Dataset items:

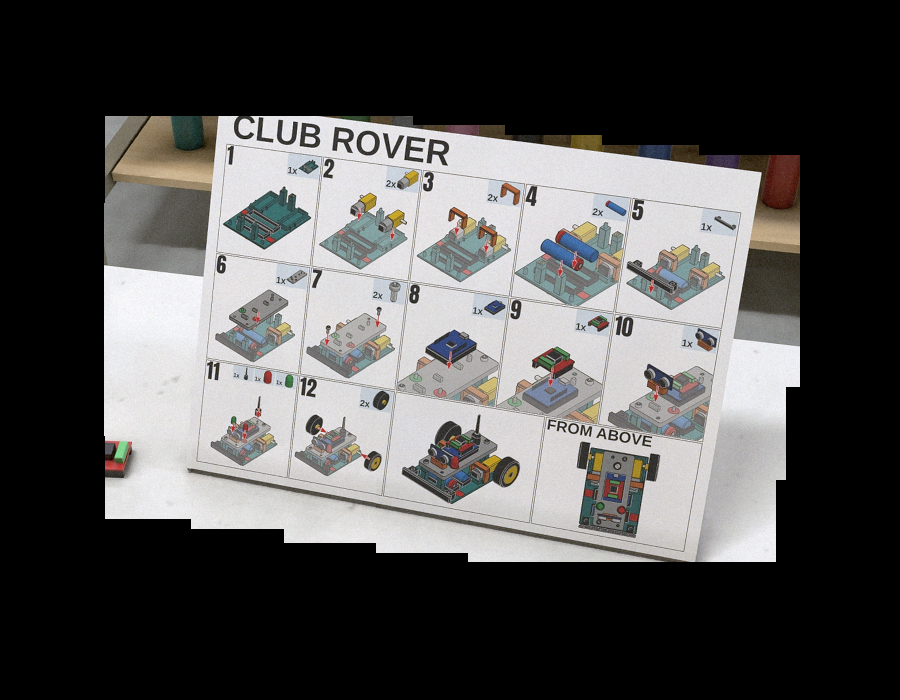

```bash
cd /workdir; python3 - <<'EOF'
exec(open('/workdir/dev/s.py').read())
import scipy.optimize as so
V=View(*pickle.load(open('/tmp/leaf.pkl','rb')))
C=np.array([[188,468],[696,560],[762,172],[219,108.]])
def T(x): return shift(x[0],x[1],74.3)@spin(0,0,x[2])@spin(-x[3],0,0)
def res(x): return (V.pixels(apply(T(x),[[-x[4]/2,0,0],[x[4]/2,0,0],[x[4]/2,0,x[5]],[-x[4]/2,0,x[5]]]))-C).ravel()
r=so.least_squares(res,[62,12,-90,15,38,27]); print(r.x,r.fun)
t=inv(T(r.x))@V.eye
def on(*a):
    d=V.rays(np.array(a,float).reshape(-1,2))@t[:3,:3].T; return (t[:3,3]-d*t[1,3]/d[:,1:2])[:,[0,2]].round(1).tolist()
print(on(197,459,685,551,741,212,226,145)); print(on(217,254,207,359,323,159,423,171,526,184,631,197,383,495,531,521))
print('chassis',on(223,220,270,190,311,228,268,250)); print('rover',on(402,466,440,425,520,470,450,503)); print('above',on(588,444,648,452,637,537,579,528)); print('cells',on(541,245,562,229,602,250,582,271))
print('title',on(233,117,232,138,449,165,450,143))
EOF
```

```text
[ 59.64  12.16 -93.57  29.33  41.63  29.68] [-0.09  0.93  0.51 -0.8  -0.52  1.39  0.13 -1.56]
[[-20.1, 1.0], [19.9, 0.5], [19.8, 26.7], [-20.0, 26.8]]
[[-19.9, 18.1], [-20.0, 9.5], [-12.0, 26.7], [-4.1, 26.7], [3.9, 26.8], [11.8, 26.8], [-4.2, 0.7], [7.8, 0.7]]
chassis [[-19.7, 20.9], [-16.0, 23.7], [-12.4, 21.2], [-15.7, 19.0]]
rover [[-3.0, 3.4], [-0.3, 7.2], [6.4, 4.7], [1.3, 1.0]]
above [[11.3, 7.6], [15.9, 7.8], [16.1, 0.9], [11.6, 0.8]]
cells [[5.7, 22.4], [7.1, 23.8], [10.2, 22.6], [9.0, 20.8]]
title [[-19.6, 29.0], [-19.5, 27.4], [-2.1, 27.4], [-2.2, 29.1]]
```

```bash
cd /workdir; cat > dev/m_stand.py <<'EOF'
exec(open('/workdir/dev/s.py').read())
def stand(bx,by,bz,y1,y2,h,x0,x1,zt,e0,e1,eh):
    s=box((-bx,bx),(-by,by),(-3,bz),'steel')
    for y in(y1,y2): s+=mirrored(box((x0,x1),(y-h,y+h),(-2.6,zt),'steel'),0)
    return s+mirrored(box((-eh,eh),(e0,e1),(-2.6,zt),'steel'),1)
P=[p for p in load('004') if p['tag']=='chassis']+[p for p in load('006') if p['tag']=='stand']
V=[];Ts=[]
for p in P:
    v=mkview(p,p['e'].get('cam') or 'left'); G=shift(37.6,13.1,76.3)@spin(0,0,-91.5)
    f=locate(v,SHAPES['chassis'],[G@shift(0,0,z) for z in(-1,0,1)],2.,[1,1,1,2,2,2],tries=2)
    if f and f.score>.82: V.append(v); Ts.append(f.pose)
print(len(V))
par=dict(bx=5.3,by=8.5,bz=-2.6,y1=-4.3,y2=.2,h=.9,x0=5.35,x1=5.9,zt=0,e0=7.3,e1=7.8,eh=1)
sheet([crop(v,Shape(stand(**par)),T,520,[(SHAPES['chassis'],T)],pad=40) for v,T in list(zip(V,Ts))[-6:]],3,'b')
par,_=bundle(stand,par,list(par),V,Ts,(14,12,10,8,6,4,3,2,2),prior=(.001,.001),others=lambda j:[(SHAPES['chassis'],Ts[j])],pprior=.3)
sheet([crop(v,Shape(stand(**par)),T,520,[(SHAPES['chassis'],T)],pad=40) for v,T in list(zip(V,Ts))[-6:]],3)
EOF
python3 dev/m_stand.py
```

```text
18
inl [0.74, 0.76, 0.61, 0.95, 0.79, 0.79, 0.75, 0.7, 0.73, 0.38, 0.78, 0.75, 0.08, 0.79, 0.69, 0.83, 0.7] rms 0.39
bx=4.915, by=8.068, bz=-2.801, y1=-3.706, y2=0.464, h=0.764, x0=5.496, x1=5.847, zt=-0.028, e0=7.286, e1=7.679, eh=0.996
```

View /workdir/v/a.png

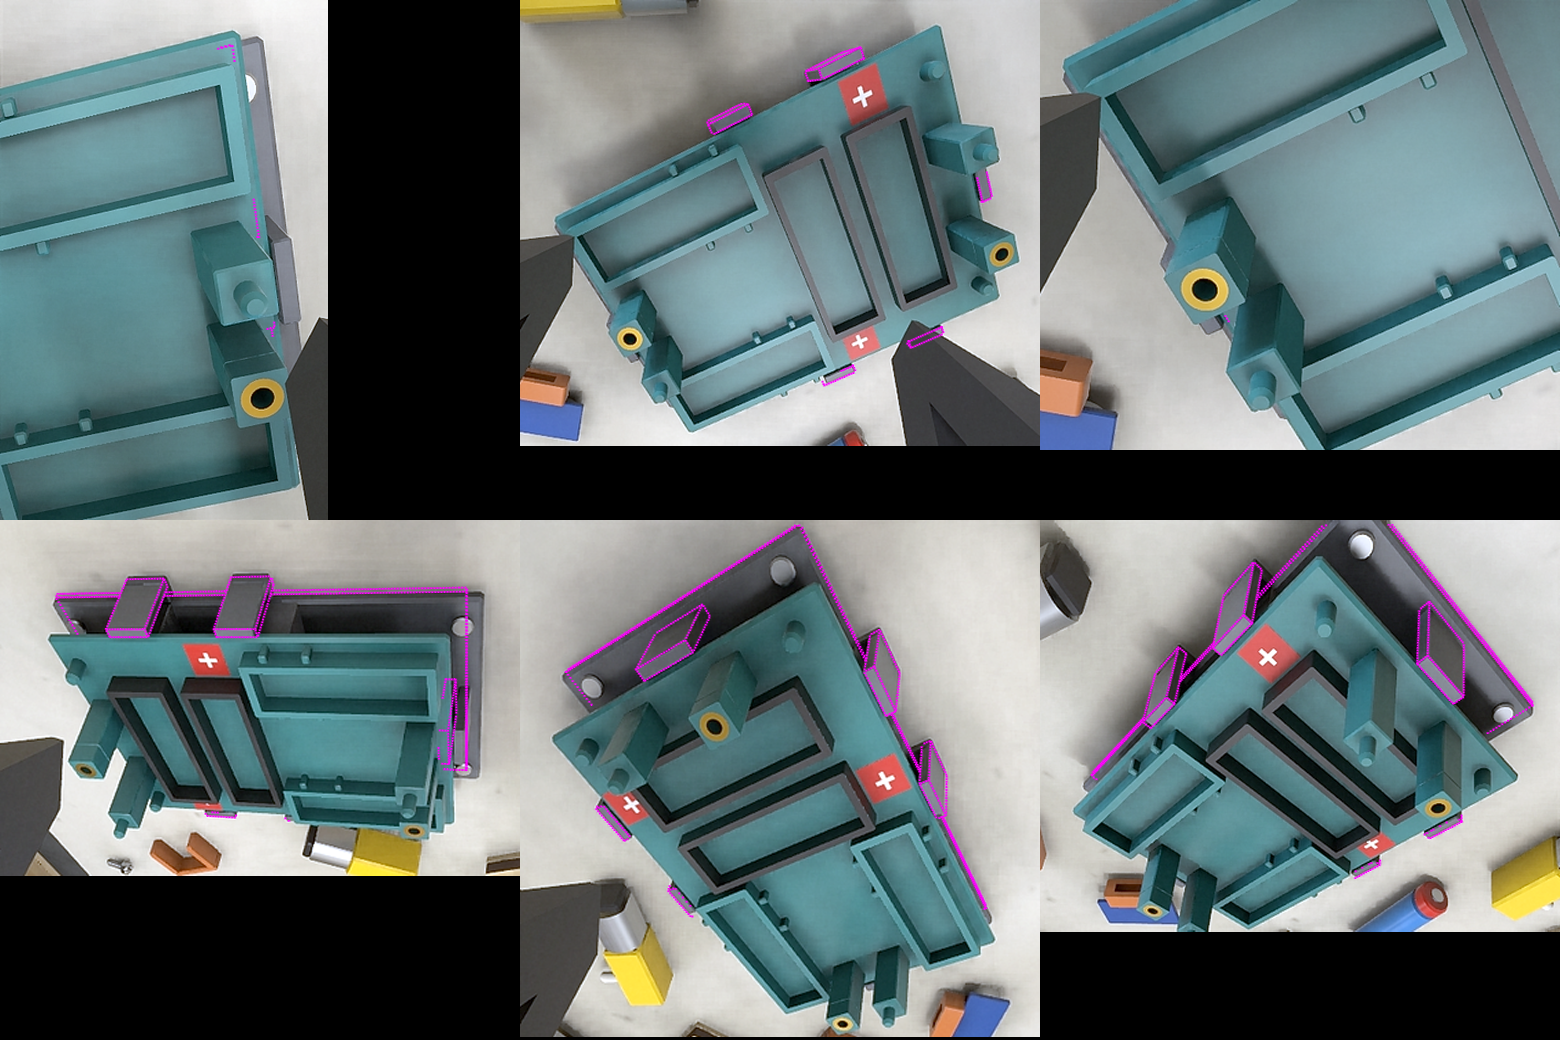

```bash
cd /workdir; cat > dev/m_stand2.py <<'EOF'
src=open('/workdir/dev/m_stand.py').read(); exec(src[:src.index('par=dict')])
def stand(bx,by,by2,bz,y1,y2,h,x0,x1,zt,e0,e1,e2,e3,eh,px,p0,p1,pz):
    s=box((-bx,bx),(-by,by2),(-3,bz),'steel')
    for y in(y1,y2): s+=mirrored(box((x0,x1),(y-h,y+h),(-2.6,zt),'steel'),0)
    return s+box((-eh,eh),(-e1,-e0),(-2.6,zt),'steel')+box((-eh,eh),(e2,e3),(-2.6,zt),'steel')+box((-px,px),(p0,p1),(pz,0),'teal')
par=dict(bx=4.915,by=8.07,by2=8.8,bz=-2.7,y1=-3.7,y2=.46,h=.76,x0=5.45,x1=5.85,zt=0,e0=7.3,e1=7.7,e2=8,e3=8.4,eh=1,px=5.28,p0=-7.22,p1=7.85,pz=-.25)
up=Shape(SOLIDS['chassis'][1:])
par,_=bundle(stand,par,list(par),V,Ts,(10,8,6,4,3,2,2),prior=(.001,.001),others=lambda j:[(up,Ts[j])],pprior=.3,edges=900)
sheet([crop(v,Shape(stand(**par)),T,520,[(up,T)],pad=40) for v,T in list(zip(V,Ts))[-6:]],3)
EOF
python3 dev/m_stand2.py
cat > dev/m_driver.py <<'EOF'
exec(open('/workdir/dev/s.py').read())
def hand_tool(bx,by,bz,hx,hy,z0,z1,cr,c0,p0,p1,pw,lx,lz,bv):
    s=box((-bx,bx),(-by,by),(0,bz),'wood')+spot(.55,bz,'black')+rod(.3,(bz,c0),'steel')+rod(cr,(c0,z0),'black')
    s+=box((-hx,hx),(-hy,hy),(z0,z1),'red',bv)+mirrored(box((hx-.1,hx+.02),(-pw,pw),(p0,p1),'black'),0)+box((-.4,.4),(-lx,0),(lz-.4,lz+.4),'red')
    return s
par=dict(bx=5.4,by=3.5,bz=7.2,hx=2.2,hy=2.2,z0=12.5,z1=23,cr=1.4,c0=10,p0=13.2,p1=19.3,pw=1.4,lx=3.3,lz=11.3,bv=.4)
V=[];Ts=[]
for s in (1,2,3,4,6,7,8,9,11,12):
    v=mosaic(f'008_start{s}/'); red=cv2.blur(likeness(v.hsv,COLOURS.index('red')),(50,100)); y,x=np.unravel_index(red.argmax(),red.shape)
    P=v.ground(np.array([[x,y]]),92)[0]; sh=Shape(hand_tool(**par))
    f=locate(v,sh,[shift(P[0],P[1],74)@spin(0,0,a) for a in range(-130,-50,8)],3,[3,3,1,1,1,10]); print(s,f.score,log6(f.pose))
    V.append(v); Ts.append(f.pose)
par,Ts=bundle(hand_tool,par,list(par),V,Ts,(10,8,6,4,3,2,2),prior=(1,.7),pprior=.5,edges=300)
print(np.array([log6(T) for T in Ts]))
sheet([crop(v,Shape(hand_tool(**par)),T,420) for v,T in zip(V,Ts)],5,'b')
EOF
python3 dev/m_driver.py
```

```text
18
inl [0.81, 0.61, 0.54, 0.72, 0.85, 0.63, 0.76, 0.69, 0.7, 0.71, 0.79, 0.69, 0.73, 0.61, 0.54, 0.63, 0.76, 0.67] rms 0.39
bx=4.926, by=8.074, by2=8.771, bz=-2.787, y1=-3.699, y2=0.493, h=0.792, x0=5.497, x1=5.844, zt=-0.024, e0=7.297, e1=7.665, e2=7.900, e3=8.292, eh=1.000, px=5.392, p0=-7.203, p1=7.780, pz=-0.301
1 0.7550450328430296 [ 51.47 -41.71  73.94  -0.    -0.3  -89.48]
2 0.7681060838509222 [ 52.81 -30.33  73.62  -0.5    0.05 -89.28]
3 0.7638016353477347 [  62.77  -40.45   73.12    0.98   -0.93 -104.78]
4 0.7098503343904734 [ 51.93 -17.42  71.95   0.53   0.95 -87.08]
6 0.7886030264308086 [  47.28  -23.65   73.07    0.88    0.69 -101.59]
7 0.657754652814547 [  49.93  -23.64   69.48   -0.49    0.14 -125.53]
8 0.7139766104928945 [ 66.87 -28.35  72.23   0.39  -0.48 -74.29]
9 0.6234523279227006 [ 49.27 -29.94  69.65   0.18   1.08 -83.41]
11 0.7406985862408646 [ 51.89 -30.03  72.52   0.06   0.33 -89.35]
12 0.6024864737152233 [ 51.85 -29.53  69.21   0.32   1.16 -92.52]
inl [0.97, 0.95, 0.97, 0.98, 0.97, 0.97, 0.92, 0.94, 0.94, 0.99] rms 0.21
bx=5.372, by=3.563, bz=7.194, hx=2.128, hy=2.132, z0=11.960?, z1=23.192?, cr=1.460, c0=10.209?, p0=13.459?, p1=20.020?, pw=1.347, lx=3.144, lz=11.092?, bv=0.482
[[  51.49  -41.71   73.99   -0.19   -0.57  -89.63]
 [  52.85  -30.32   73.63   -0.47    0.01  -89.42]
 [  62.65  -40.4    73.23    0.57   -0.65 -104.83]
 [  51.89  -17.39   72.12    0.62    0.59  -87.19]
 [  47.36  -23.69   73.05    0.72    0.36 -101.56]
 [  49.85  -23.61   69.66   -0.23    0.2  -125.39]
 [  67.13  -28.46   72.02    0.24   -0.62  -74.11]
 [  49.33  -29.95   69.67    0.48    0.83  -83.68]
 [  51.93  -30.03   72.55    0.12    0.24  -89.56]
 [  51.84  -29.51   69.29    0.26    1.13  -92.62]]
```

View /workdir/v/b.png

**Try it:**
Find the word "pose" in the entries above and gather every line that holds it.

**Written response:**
    if f and f.score>.82: V.append(v); Ts.append(f.pose)
    f=locate(v,sh,[shift(P[0],P[1],74)@spin(0,0,a) for a in range(-130,-50,8)],3,[3,3,1,1,1,10]); print(s,f.score,log6(f.pose))
    V.append(v); Ts.append(f.pose)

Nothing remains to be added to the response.